Last July, another young farmworker in Florida named Efraín López García died on the job, after working on farms for nearly a decade. His coworkers said they were never trained on how to spot heat illness or give first aid, the Miami Herald reported. To prevent tragic deaths like López García’s, it’s critical that a heat standard also includes mandatory training for workers to recognize the signs of heat stroke and exhaustion, first aid, and what their rights are — all provided in the language they speak.

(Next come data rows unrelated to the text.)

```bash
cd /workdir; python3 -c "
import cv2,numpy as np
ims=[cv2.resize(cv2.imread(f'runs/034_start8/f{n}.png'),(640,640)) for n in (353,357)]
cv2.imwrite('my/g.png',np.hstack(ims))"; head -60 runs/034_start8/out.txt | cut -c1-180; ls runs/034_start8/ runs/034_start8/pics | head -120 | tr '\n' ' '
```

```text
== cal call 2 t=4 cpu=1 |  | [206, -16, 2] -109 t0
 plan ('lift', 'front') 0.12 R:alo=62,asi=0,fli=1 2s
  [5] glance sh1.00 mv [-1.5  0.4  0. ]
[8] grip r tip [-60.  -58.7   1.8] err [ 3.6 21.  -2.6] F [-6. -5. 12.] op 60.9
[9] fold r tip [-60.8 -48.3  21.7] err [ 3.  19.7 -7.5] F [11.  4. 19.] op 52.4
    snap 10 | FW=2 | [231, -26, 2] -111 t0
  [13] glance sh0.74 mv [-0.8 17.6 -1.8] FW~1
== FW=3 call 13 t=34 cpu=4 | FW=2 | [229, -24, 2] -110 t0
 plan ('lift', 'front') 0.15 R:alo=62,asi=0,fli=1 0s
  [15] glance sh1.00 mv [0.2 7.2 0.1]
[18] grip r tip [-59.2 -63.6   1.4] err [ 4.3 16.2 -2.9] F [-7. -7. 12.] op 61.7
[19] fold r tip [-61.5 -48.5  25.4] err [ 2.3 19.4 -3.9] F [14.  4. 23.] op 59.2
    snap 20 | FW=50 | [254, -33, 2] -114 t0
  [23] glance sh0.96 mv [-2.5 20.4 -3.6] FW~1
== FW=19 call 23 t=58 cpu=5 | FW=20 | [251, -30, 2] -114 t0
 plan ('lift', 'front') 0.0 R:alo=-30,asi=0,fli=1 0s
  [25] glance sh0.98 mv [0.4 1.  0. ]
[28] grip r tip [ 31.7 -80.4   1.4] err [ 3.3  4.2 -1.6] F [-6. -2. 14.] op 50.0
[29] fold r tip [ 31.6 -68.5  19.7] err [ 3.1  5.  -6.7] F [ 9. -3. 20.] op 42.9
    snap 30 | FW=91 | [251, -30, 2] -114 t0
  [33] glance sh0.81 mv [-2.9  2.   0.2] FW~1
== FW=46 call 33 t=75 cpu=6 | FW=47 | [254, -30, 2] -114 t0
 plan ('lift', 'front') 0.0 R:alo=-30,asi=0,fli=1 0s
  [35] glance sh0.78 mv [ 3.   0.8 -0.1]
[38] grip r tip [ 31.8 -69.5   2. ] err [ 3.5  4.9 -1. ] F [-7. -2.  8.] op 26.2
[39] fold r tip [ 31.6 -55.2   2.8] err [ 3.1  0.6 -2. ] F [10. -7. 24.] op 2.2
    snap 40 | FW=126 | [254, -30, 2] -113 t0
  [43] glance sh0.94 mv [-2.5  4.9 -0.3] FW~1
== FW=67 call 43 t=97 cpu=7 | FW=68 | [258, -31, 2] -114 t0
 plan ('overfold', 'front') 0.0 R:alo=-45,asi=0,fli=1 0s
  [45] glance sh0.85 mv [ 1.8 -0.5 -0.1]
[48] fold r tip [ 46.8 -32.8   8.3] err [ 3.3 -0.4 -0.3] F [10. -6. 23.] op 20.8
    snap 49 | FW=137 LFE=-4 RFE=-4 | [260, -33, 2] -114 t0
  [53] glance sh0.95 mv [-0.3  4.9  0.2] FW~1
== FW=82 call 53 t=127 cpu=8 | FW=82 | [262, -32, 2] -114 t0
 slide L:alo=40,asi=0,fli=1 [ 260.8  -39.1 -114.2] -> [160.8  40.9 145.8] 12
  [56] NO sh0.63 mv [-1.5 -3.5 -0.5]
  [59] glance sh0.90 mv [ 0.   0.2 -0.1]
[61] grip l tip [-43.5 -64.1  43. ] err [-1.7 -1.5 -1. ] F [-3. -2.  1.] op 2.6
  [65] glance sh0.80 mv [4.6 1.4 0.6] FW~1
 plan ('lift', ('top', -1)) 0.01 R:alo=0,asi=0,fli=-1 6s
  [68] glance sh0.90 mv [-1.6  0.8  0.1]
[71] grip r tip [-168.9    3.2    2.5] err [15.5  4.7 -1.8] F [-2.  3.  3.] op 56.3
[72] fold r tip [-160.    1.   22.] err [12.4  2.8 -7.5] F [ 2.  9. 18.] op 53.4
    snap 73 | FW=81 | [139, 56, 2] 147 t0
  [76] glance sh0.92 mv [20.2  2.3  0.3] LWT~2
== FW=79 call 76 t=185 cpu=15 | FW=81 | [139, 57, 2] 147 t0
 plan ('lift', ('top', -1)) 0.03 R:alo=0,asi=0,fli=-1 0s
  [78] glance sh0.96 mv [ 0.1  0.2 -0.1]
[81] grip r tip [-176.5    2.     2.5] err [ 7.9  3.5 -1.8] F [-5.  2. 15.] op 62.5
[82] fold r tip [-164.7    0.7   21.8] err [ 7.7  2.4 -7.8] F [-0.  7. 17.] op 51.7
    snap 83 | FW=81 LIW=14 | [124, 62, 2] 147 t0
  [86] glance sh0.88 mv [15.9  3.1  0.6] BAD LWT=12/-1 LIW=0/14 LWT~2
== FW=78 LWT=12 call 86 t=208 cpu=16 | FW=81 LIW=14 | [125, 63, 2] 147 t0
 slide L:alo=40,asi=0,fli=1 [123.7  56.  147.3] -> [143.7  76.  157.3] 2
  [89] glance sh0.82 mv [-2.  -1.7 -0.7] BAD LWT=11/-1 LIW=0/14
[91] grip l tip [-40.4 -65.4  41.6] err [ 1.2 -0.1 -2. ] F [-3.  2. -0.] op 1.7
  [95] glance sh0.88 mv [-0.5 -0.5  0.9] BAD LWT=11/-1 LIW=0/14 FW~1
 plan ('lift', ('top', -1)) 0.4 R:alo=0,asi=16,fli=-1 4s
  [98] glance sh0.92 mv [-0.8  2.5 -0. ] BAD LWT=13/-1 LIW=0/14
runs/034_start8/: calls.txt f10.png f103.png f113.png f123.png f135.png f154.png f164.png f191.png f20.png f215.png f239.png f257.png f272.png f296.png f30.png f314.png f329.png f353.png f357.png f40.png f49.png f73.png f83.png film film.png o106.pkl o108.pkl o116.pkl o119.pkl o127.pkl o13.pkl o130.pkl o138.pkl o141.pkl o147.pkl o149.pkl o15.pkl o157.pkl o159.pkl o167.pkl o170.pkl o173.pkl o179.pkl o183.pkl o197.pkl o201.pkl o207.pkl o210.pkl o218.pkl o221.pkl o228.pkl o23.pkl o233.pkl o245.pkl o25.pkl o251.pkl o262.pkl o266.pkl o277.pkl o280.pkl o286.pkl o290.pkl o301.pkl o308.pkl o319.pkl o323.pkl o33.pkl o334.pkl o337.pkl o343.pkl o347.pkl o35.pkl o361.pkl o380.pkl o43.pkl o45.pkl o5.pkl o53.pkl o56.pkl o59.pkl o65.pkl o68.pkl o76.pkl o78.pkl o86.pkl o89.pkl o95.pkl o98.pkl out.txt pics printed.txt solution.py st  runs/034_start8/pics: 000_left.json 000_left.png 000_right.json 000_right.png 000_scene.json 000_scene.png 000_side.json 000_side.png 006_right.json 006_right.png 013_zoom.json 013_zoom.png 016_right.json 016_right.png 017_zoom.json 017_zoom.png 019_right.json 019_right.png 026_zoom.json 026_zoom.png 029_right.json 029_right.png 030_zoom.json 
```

Even if all criteria for a strong heat standard is met, then comes the issue of enforcement. A lot of workers in industries exposed to heat, like agriculture and construction, are undocumented. Retaliation for standing up for their basic rights and needs can be a real threat to their income and livelihood, and can discourage workers from enforcing standards. There needs to be some sort of combination of worker empowerment, whether through unions or worker collectives, and anti-retaliation measures to ensure that the heat standard is actually imposed.

How different these key demands from workers and advocates will be from the final ruling on a heat standard is still up in the air. Even in some of the best-case scenarios, obstacles to a strong, enforceable rule lie ahead.

What we know about OSHA’s proposed heat standard, and what stands in the way

While the details of OSHA’s proposed rule are not available to the public yet, we do have some idea as to what it might have included so far. According to recommendations from OSHA’s National Advisory Committee on Occupational Safety & Health work group, the proposed rule is aimed at both indoor and outdoor work, and it may include the following: a temperature trigger for when the standard would take effect, mandatory rest breaks, access to shade and water, heat illness prevention training, and an acclimatization period for workers to get used to the heat.

Are you a business owner with employees who work in the heat? Here’s how you can protect them.

It’s likely that we’re still years away from OSHA enforcing a standard to prevent heat illness and death, and until then, we’re bound to see more workers get injured or killed from extreme heat. If you’re an employer of workers exposed to heat, here are just a few key recommendations around heat safety in the meantime, according to NIOSH:

  • Rest breaks: Allow for workers to cool down by ensuring consistent breaks, and increase rest breaks as the weather gets hotter.
  • Hydrate: Provide enough potable water for all workers, and make sure it’s in easily accessible areas.
  • Acclimatize: Gradually expose new workers to the heat for at least two weeks before they complete a full day’s worth of work in the heat.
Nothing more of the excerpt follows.